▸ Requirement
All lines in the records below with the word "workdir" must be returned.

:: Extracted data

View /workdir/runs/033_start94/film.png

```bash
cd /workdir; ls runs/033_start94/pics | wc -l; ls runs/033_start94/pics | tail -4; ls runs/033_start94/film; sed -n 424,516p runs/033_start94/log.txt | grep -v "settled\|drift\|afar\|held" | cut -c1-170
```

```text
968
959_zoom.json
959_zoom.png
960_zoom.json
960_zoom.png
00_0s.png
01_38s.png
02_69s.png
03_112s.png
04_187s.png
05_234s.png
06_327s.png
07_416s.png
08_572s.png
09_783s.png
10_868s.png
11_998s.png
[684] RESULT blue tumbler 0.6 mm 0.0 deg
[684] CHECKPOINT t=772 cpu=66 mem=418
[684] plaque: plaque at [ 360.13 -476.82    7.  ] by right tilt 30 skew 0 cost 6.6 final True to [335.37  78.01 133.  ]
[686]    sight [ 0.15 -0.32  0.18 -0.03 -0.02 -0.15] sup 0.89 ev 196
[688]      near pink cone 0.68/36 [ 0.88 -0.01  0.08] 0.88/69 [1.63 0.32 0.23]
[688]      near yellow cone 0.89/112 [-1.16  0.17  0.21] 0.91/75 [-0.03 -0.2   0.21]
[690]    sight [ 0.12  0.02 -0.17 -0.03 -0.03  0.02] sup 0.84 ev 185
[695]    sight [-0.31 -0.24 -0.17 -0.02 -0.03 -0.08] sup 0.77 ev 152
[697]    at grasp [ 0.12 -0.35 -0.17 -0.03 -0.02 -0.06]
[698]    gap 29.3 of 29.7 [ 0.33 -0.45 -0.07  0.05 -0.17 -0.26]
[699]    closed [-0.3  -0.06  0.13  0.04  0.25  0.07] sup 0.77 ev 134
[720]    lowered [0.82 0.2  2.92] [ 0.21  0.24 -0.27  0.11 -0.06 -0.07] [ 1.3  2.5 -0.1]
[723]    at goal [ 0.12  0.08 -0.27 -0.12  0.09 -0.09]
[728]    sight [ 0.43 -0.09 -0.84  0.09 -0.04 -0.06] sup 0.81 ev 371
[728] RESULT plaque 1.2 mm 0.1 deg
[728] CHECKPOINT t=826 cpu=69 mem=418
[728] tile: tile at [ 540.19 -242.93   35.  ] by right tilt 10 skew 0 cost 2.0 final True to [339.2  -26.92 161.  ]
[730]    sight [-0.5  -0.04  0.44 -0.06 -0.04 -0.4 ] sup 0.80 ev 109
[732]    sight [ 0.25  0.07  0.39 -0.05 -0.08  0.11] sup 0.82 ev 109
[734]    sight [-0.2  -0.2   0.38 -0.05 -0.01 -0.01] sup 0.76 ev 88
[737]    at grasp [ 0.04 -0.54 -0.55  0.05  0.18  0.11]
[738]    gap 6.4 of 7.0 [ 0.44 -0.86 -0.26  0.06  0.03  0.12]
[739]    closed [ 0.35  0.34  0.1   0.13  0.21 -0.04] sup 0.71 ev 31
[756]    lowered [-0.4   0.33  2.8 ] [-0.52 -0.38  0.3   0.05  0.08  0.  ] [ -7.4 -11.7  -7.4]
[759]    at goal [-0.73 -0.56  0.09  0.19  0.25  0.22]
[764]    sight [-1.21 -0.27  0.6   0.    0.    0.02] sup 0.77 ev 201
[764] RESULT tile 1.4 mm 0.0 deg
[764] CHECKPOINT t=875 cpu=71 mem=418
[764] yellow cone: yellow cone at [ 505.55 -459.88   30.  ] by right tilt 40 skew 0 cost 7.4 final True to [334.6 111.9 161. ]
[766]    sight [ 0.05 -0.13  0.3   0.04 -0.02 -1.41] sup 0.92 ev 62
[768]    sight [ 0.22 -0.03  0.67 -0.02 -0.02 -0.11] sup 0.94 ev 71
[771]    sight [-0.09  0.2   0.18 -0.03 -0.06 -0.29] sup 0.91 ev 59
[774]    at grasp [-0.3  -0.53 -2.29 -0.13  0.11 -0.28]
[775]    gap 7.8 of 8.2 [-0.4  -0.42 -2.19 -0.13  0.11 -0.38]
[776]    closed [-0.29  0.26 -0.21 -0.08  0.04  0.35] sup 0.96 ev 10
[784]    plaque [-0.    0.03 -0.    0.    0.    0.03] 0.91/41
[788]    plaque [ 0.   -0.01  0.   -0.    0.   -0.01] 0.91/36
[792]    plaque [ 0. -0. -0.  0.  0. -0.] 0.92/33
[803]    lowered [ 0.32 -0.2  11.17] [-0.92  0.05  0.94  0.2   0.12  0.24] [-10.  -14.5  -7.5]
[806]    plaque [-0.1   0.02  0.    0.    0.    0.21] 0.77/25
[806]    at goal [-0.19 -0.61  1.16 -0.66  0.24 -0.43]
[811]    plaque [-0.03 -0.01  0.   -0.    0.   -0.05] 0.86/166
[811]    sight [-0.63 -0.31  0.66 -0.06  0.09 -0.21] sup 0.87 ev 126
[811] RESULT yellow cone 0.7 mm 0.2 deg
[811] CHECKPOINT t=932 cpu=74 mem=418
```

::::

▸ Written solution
View /workdir/runs/033_start94/film.png
cd /workdir; ls runs/033_start94/pics | wc -l; ls runs/033_start94/pics | tail -4; ls runs/033_start94/film; sed -n 424,516p runs/033_start94/log.txt | grep -v "settled\|drift\|afar\|held" | cut -c1-170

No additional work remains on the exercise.